Fiscal Deficit and Borrowing Plans
The fiscal deficit for FY25 is estimated at 4.8% of GDP, with a target to bring it down to 4.4% in FY26. The government has projected net tax receipts for FY26 at Rs 28.37 lakh crore, while gross market borrowing is pegged at Rs 14.82 lakh crore.
Financial and Regulatory Reforms
- Insurance FDI limit increased from 74% to 100%, encouraging foreign investments.
- A new Income Tax Bill to be introduced next week, aiming to simplify taxation further.
- Central KYC Registry to be implemented in 2025 for better financial compliance.
Tourism and Innovation: A New Growth Avenue
To boost tourism and innovation, the Budget lays out several initiatives:
- Development of top 50 tourist destinations in partnership with states.
- Mudra loans for homestay businesses to promote local tourism.
- Focus on medical tourism under the “Heal-in-India” initiative.
- Deeptech fund-of-funds to support emerging startups.
- Launch of National Geospatial Mission for better spatial data management.
What Does This Budget Mean for You?
Budget 2025 brings substantial tax relief, infrastructure spending, and sectoral reforms that impact individuals and businesses alike.

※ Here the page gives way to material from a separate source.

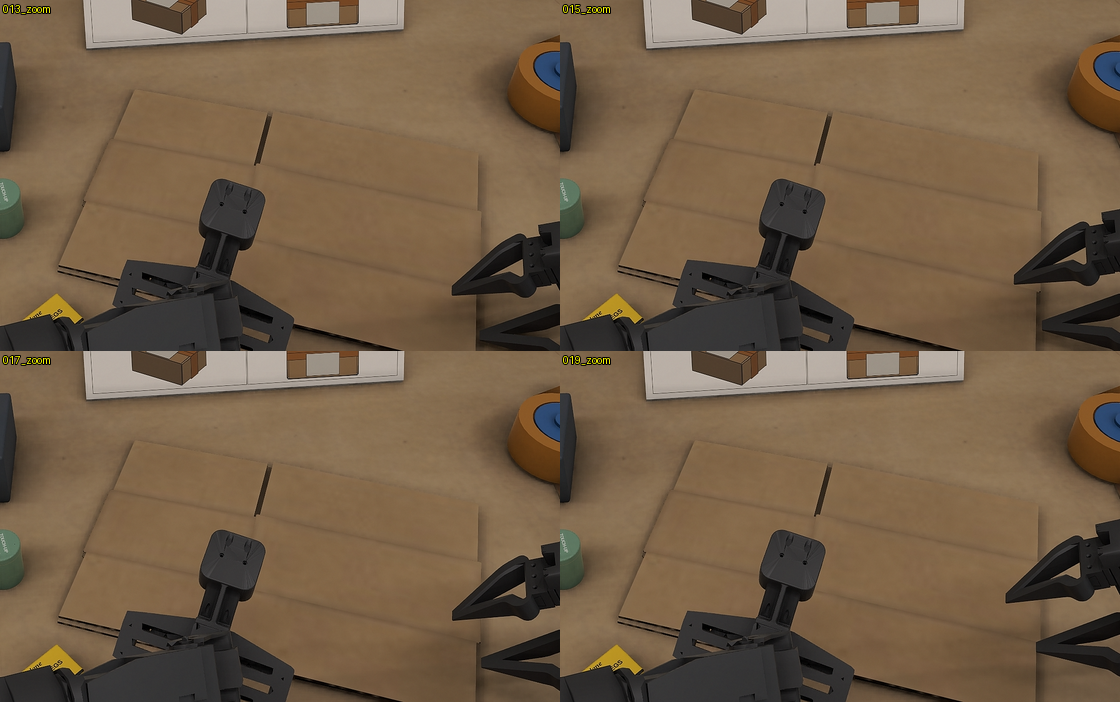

With higher income tax exemptions, increased thresholds for foreign remittances, and stronger financial regulation, the government aims to provide stability while driving growth. On the other hand, higher fiscal deficit projections and increased market borrowing indicate that the government is banking on long-term economic expansion to balance the books.
As always, the devil lies in the details, and the coming months will reveal how these measures translate into real economic impact. For now, taxpayers, businesses, and investors have a lot to look forward to in the year ahead.